Packaging decisions in 2026 are increasingly defined by tradeoffs. Across sustainability, e-commerce, and automation, brand owners and manufacturers are navigating a landscape where performance expectations are rising, constraints are tightening, and long-term strategy matters more than ever.
Sustainability has entered a more regulated, execution-focused phase. Material choices are now driven less by aspiration and more by compliance, cost, and proven recovery pathways, with paper, recyclable monomaterials, recycled content, and lightweighting emerging as pragmatic priorities.

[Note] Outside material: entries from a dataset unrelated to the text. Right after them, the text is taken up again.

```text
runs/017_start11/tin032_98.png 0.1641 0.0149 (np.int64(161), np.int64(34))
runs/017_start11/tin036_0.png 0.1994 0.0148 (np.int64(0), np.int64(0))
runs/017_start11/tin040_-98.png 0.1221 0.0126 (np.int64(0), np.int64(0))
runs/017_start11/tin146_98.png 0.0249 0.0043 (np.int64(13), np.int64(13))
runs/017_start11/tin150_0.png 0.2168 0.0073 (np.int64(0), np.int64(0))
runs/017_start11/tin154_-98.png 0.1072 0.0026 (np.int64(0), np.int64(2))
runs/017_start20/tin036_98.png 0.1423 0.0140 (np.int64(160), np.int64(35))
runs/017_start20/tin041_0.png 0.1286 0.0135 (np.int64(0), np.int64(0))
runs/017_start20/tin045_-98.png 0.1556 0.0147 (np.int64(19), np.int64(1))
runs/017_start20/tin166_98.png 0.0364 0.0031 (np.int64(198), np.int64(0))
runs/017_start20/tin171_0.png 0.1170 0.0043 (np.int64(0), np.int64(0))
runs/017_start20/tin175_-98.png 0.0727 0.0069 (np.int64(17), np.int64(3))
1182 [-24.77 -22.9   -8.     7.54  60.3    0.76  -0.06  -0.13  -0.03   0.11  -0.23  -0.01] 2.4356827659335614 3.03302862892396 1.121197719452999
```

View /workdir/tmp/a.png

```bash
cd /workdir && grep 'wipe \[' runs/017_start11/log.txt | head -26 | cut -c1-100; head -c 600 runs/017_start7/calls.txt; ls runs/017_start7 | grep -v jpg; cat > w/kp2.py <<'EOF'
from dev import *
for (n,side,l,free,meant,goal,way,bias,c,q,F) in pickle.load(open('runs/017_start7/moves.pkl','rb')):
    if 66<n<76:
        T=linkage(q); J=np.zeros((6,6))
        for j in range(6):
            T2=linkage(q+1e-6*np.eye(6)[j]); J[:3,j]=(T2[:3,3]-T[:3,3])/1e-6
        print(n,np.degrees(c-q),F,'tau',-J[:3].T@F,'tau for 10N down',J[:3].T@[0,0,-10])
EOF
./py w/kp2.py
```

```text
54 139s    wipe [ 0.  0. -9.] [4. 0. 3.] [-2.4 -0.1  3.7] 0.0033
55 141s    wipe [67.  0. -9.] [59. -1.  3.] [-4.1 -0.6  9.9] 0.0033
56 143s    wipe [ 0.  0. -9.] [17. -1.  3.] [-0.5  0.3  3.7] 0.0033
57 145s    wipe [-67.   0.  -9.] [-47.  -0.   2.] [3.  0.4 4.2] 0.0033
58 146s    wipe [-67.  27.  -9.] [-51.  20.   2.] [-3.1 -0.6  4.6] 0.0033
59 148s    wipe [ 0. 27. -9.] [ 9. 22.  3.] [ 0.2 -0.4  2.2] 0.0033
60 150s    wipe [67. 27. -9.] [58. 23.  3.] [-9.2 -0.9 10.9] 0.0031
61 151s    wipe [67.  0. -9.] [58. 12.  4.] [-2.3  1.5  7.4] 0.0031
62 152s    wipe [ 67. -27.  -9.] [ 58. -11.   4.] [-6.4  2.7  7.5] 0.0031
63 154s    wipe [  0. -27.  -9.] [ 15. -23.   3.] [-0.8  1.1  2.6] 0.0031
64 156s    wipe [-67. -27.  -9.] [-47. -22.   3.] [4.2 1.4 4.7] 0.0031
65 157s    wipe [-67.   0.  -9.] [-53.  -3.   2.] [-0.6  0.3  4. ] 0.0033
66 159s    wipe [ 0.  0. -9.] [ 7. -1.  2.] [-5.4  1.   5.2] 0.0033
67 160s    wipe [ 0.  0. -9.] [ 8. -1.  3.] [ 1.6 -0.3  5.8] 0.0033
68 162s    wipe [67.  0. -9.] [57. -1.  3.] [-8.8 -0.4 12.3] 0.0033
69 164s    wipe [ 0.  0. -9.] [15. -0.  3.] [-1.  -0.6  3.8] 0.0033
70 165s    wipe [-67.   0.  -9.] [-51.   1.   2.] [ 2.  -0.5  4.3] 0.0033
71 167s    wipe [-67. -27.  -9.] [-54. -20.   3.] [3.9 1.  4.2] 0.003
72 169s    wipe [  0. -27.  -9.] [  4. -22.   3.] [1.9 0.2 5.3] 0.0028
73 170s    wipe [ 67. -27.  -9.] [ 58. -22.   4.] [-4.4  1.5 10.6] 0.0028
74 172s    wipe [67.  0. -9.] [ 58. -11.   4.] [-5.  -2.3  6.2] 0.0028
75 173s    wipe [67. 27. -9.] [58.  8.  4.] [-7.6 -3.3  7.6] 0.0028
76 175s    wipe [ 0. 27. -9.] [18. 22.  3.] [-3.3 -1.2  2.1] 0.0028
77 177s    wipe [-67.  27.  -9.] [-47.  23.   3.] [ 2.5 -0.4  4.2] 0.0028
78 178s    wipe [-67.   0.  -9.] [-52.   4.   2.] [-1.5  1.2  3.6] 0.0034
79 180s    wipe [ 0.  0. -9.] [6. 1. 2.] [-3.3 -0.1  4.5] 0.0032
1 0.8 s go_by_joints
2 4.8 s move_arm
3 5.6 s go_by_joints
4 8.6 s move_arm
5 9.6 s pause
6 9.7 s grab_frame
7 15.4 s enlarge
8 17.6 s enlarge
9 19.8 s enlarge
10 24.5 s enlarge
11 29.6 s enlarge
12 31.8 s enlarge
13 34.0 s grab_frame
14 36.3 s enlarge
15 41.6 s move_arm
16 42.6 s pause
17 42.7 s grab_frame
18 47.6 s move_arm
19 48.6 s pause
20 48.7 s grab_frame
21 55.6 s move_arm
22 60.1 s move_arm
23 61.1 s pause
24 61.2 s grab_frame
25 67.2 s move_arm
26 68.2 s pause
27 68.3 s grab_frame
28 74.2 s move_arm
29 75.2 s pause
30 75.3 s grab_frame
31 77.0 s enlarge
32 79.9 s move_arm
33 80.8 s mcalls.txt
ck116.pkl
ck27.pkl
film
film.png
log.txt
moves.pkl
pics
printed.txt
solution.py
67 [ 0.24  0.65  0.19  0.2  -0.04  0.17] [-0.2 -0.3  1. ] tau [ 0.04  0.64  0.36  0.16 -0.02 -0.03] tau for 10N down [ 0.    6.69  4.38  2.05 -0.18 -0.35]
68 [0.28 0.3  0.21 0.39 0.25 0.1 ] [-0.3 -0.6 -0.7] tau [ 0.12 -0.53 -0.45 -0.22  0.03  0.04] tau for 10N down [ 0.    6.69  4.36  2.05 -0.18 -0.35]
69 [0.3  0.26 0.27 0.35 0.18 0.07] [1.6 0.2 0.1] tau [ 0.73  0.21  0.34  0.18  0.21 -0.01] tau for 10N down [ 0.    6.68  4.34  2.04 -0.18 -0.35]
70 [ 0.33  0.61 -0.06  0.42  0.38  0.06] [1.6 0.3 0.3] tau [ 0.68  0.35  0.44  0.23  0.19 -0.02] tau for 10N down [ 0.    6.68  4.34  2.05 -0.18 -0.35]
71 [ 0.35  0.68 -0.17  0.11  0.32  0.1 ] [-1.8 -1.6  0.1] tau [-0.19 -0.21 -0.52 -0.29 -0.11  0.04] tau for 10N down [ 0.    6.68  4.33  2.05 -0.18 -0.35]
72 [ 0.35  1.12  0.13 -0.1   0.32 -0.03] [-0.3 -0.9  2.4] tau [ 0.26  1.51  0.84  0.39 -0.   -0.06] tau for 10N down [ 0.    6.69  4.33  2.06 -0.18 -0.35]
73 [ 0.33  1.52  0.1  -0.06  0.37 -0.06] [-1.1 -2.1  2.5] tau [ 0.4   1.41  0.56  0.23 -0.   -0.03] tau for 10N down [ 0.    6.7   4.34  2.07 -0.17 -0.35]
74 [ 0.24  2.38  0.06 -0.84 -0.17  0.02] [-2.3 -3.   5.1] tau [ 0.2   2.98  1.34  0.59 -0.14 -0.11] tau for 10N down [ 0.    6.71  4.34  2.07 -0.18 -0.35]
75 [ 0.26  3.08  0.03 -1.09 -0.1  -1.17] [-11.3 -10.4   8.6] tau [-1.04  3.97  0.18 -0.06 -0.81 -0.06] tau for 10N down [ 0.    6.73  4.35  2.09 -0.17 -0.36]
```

At the same time, Extended Producer Responsibility and labeling rules are reshaping how sustainability is measured, and ultimately, paid for. Automation and robotics continue
their steady climb, driven by labor scarcity, throughput demands, and ROI discipline. Adoption is cautious but decisive, with investments concentrating where they deliver the fastest returns and the greatest operational resilience.
In e-commerce and D2C, product protection remains non-negotiable, even as brands face pressure to reduce materials, meet platform requirements, and deliver a compelling unboxing experience. The result is not a single dominant strategy, but a range of channel-specific and omnichannel approaches designed to balance durability, sustainability, and cost in a demanding parcel environment.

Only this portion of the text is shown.